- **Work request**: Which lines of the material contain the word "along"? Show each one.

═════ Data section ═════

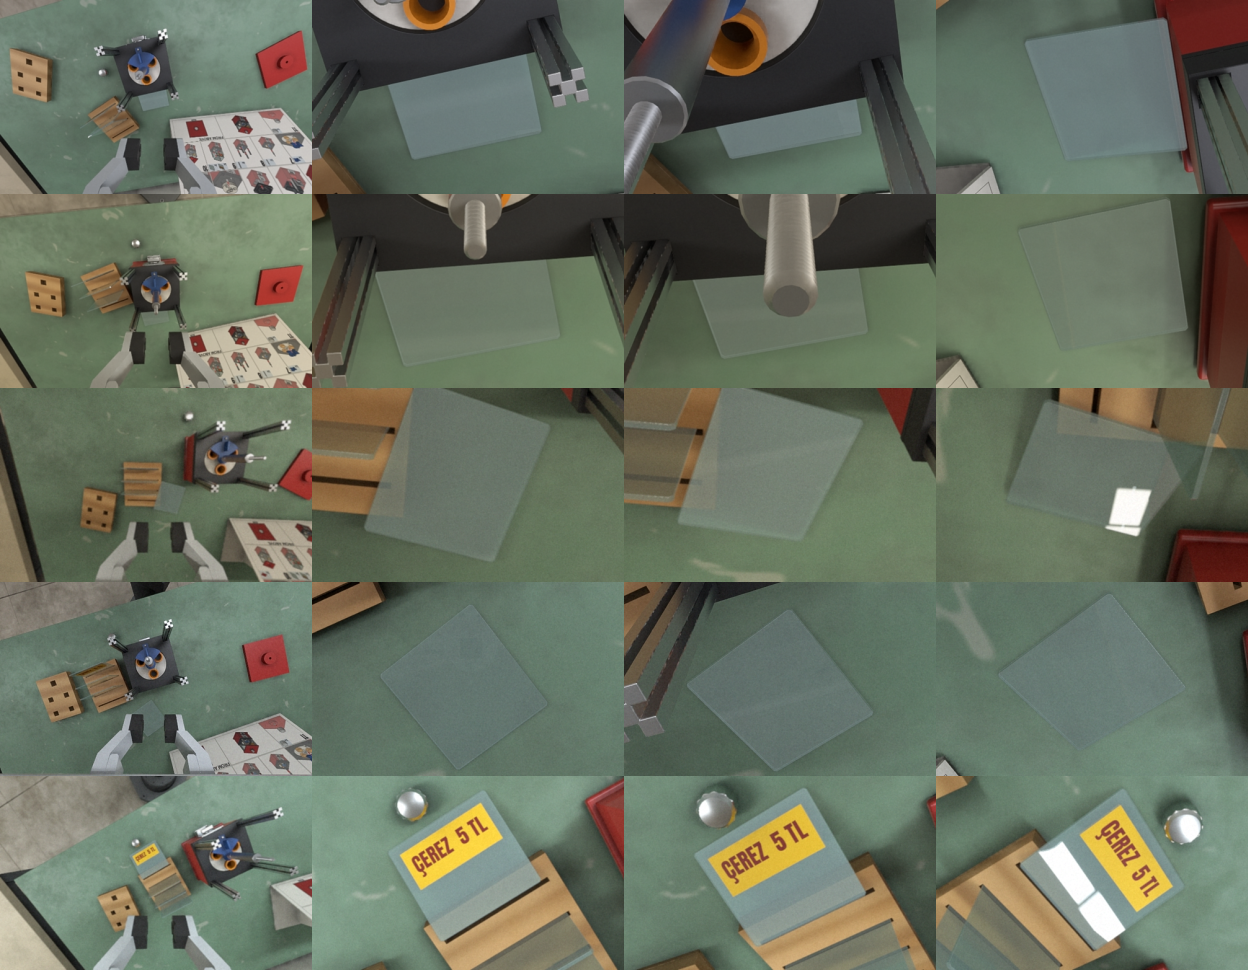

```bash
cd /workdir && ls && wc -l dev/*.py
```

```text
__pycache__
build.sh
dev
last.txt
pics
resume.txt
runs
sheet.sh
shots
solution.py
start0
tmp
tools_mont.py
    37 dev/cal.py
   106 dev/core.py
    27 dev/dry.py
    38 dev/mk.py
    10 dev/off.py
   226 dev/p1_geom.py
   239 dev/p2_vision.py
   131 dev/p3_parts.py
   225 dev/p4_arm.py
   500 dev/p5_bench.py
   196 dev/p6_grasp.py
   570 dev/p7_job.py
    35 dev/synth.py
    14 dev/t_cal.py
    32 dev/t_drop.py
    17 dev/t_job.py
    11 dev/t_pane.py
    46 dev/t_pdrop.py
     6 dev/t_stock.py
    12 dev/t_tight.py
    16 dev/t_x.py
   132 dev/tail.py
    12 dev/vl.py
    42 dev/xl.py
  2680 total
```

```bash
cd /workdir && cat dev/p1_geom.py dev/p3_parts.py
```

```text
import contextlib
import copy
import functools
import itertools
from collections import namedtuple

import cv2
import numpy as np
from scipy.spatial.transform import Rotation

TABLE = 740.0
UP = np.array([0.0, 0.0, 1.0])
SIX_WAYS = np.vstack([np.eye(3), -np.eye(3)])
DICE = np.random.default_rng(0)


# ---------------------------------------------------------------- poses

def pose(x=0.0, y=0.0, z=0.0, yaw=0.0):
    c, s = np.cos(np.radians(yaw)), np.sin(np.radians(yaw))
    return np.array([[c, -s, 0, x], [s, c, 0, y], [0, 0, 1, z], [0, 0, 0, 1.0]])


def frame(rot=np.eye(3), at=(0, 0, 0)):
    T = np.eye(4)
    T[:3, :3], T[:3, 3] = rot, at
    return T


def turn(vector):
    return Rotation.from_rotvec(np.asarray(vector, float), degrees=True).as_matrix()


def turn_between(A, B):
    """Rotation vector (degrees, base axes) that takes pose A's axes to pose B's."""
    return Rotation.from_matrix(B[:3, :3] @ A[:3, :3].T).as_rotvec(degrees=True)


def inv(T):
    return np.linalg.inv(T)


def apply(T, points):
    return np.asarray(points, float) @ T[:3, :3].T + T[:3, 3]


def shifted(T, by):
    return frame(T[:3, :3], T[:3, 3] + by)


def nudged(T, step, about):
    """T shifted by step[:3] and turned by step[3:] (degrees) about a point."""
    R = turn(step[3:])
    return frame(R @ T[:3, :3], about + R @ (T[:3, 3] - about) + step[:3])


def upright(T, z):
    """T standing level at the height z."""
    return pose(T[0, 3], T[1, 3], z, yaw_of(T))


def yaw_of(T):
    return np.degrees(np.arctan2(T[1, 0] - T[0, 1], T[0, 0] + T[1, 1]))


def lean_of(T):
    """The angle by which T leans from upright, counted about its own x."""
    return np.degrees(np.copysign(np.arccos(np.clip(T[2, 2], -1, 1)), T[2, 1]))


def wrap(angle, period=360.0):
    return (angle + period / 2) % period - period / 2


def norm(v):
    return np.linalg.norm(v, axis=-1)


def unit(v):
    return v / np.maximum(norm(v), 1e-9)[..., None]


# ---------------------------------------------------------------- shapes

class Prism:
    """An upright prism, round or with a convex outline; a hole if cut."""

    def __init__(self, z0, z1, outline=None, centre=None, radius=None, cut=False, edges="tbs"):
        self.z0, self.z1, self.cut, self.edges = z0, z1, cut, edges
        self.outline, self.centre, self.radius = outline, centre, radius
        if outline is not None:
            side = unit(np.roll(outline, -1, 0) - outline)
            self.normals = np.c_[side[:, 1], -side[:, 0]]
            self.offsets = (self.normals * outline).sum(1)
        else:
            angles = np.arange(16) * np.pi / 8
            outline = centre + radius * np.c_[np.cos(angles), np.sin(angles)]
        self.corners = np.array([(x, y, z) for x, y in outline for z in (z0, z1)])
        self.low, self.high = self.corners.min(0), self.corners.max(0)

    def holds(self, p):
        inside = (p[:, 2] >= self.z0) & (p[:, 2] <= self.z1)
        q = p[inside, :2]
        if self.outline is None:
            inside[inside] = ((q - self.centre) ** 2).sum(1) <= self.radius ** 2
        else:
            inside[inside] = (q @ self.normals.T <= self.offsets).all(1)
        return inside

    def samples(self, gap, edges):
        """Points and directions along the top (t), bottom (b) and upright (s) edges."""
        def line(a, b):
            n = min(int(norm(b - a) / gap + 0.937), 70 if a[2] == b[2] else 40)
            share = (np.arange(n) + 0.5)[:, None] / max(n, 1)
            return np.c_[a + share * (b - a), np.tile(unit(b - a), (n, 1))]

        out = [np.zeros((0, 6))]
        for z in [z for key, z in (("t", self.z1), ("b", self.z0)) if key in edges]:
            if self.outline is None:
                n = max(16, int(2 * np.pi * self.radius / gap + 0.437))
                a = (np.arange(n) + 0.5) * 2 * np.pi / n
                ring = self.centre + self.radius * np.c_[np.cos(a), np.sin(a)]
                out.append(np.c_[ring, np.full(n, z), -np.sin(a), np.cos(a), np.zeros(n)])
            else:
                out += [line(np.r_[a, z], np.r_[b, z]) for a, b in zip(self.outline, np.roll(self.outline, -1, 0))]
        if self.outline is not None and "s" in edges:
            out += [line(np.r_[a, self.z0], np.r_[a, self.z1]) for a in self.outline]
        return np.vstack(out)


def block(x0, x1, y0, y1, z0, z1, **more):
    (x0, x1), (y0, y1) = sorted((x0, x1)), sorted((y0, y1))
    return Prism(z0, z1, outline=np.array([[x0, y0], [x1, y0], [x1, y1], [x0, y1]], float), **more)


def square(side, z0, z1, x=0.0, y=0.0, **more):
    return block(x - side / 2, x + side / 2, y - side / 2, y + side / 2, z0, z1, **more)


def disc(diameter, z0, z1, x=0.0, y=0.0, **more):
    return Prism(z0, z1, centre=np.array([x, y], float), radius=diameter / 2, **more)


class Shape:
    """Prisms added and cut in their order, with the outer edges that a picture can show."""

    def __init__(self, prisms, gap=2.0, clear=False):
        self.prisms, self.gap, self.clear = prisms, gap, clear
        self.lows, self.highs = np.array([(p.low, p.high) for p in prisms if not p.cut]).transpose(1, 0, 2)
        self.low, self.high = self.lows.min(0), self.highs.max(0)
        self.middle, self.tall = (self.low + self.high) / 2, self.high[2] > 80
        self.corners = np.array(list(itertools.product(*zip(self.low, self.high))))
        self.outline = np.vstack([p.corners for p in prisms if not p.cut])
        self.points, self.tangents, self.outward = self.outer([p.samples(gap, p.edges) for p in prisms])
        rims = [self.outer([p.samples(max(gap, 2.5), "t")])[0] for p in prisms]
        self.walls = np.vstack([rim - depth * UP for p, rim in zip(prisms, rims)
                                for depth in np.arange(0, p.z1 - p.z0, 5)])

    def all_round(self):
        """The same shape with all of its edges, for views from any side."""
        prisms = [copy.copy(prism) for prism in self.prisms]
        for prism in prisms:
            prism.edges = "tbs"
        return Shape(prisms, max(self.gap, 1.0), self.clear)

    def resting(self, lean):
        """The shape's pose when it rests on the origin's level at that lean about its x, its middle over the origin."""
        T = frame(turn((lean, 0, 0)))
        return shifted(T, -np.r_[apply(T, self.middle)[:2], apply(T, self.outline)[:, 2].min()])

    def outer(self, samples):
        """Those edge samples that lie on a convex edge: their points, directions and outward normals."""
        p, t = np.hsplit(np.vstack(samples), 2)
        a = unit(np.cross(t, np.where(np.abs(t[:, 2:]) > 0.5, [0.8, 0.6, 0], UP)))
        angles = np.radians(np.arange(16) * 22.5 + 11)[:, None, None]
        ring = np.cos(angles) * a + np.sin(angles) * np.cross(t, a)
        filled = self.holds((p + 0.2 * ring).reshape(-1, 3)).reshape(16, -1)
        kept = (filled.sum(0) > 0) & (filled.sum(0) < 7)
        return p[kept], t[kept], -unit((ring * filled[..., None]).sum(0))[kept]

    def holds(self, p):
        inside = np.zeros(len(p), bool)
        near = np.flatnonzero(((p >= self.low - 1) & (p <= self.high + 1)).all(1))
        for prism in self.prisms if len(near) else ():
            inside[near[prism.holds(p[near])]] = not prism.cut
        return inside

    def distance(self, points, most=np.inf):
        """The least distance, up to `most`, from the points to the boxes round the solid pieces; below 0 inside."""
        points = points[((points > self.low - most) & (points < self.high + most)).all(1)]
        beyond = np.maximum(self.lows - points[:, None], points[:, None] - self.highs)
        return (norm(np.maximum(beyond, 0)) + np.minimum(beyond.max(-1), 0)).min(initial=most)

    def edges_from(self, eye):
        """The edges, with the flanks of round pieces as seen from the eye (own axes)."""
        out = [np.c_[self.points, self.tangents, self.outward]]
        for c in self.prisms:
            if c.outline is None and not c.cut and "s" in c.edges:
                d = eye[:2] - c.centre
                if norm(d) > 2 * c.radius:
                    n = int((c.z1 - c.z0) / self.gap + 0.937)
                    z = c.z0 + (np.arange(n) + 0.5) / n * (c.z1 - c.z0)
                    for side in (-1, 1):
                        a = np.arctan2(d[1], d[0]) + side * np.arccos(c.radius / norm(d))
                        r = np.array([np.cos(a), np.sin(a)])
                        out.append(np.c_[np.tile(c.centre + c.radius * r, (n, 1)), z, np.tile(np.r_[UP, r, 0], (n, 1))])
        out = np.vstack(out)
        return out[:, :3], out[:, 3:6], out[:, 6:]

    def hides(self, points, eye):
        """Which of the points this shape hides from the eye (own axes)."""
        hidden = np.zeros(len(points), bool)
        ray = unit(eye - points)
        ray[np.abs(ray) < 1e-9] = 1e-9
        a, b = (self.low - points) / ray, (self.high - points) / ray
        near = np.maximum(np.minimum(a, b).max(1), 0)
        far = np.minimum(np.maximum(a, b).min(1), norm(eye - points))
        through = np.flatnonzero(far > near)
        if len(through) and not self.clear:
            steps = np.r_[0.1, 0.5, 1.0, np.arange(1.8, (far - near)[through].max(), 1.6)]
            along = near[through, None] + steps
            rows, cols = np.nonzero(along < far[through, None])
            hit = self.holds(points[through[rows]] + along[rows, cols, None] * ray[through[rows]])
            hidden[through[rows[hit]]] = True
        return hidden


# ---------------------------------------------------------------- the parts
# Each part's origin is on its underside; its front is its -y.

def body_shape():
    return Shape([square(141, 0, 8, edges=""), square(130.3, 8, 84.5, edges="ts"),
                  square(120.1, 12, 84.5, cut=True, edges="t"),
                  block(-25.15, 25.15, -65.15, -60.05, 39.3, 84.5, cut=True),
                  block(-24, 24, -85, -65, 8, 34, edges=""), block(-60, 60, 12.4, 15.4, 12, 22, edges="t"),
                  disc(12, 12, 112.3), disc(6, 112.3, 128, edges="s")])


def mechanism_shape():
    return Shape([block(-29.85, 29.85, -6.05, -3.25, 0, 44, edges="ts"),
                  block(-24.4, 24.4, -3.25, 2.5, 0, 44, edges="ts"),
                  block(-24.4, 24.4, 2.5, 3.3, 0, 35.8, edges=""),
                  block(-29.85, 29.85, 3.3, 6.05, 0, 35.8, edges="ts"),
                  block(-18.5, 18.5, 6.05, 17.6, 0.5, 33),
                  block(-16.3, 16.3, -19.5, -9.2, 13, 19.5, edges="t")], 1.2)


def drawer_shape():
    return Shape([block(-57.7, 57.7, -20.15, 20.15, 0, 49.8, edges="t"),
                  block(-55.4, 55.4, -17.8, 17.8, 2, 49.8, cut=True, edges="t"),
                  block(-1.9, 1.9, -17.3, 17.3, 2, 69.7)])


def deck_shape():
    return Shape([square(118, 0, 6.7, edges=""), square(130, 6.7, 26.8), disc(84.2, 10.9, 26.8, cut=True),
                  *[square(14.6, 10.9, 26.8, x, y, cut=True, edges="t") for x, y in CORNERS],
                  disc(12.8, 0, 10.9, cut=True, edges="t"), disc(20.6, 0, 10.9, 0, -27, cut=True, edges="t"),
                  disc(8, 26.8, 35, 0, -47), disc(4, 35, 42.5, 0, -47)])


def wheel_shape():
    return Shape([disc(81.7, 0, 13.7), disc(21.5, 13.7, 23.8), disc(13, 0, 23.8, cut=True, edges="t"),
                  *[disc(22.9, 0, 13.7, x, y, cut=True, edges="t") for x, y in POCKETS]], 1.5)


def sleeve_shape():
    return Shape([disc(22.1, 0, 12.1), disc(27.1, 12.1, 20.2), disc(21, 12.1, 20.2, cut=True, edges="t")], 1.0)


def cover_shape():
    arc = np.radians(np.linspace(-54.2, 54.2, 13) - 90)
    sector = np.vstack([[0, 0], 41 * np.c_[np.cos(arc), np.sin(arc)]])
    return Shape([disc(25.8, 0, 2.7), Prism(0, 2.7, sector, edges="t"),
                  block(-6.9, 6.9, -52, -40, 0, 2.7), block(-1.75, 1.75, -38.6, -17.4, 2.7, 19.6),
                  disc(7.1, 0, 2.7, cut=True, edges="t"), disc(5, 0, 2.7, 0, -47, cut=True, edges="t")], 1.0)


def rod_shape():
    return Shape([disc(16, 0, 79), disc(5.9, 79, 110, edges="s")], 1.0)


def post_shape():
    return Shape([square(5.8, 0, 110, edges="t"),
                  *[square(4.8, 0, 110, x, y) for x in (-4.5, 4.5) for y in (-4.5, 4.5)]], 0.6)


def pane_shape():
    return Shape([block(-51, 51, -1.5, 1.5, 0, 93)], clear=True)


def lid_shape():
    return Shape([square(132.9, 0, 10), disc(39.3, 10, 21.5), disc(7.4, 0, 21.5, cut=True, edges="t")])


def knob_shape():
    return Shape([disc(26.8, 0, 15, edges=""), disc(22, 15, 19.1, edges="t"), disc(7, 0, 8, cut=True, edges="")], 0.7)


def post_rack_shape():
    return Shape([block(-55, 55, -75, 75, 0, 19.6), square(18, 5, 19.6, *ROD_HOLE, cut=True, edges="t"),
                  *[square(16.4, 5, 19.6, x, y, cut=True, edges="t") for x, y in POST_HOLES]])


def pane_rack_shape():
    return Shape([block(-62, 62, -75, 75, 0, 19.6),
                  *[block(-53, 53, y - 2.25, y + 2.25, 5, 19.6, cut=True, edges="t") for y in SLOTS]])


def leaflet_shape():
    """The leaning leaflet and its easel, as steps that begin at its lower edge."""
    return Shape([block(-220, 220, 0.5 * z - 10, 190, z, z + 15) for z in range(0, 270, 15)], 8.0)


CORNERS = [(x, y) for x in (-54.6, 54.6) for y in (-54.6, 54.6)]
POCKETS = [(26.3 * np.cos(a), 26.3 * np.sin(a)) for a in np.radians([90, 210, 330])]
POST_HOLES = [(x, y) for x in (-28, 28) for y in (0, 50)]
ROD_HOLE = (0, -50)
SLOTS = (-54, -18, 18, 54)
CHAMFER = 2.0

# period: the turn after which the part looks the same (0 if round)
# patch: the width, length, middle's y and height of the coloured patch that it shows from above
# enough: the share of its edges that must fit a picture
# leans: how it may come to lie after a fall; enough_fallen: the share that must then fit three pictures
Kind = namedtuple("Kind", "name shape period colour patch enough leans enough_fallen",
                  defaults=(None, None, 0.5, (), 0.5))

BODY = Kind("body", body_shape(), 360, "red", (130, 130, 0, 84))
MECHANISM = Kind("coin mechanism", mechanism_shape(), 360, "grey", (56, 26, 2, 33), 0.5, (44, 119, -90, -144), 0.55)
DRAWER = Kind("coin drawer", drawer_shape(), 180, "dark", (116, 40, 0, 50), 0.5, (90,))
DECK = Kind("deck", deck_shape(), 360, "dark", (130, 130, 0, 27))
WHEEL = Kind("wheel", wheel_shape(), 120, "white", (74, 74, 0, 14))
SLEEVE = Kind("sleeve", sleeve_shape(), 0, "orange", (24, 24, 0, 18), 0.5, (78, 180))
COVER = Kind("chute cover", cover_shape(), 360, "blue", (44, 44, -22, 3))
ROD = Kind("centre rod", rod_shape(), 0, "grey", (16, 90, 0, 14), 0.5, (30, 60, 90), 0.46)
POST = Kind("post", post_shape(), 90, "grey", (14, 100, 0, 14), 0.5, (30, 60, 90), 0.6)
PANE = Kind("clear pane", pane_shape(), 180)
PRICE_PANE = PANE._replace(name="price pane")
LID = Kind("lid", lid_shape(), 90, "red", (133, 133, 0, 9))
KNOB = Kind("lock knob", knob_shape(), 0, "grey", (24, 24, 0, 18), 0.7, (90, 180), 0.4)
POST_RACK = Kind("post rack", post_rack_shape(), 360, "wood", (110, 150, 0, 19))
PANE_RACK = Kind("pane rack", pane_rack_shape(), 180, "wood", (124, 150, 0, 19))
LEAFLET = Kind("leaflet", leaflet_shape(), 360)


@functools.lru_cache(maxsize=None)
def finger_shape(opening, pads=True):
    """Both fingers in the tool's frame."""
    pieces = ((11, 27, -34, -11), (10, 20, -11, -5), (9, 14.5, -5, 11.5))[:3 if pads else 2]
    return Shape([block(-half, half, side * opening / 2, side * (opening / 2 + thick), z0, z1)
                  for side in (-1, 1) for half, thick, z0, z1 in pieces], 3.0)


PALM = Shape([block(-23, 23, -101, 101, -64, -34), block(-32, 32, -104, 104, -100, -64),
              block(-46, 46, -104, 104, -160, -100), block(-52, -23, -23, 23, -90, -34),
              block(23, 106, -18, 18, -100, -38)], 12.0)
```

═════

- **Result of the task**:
        """Points and directions along the top (t), bottom (b) and upright (s) edges."""
            along = near[through, None] + steps
            rows, cols = np.nonzero(along < far[through, None])
            hit = self.holds(points[through[rows]] + along[rows, cols, None] * ray[through[rows]])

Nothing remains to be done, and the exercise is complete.